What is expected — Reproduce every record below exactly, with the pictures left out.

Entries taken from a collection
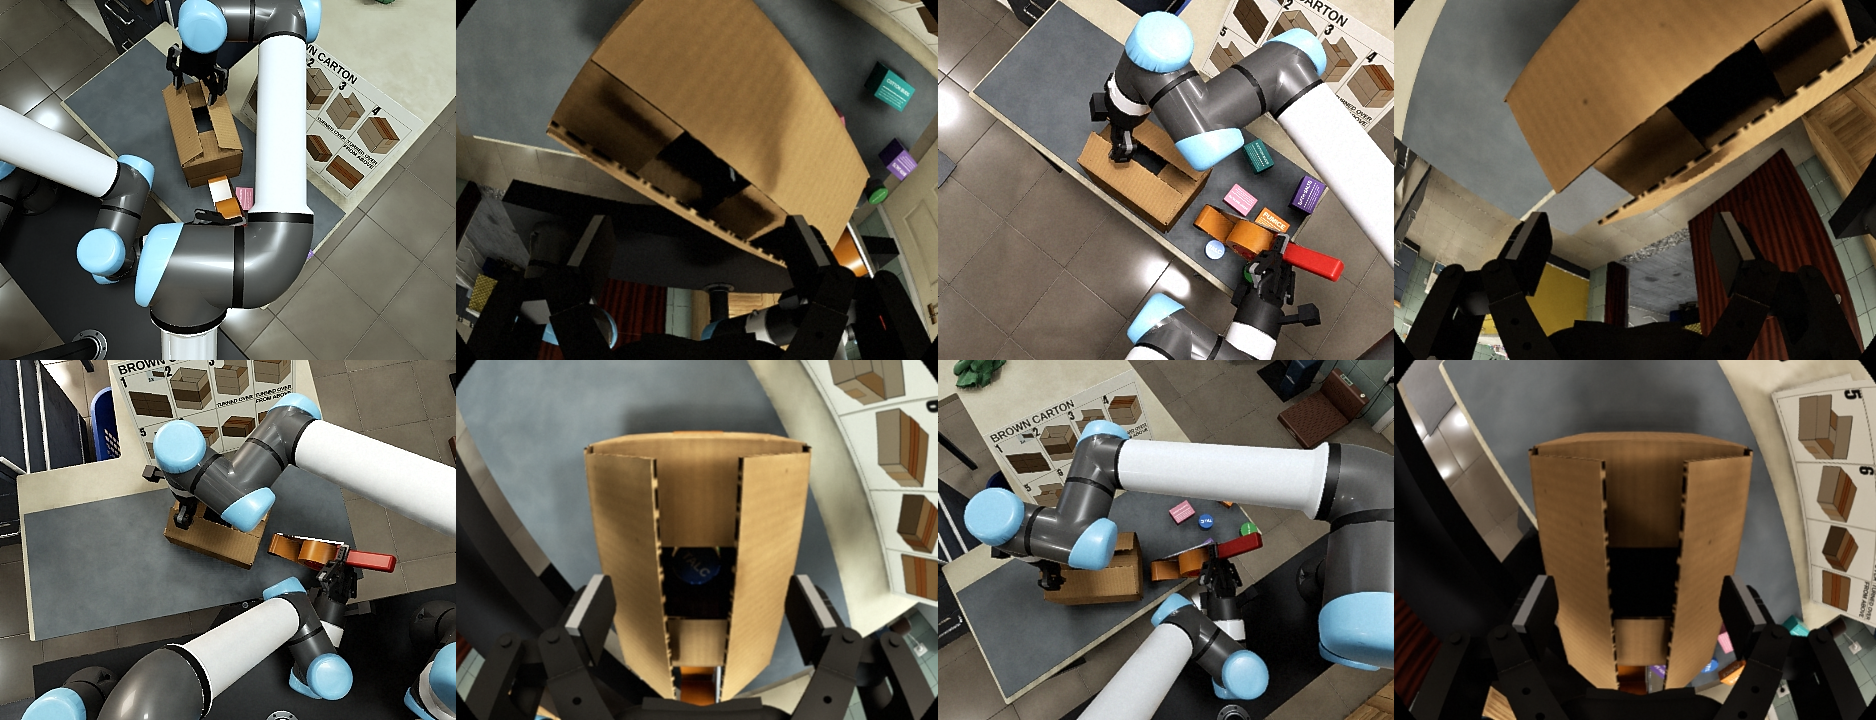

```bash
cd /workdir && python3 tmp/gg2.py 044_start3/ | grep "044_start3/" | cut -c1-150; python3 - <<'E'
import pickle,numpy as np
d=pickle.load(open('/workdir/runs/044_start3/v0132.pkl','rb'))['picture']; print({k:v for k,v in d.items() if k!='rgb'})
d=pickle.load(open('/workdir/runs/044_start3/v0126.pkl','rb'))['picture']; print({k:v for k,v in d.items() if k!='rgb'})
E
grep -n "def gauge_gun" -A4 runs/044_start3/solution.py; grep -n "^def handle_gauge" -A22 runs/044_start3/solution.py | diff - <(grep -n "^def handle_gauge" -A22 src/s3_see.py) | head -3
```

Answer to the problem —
```bash
cd /workdir && python3 tmp/gg2.py 044_start3/ | grep "044_start3/" | cut -c1-150; python3 - <<'E'
import pickle,numpy as np
d=pickle.load(open('/workdir/runs/044_start3/v0132.pkl','rb'))['picture']; print({k:v for k,v in d.items() if k!='rgb'})
d=pickle.load(open('/workdir/runs/044_start3/v0126.pkl','rb'))['picture']; print({k:v for k,v in d.items() if k!='rgb'})
E
grep -n "def gauge_gun" -A4 runs/044_start3/solution.py; grep -n "^def handle_gauge" -A22 runs/044_start3/solution.py | diff - <(grep -n "^def handle_gauge" -A22 src/s3_see.py) | head -3
```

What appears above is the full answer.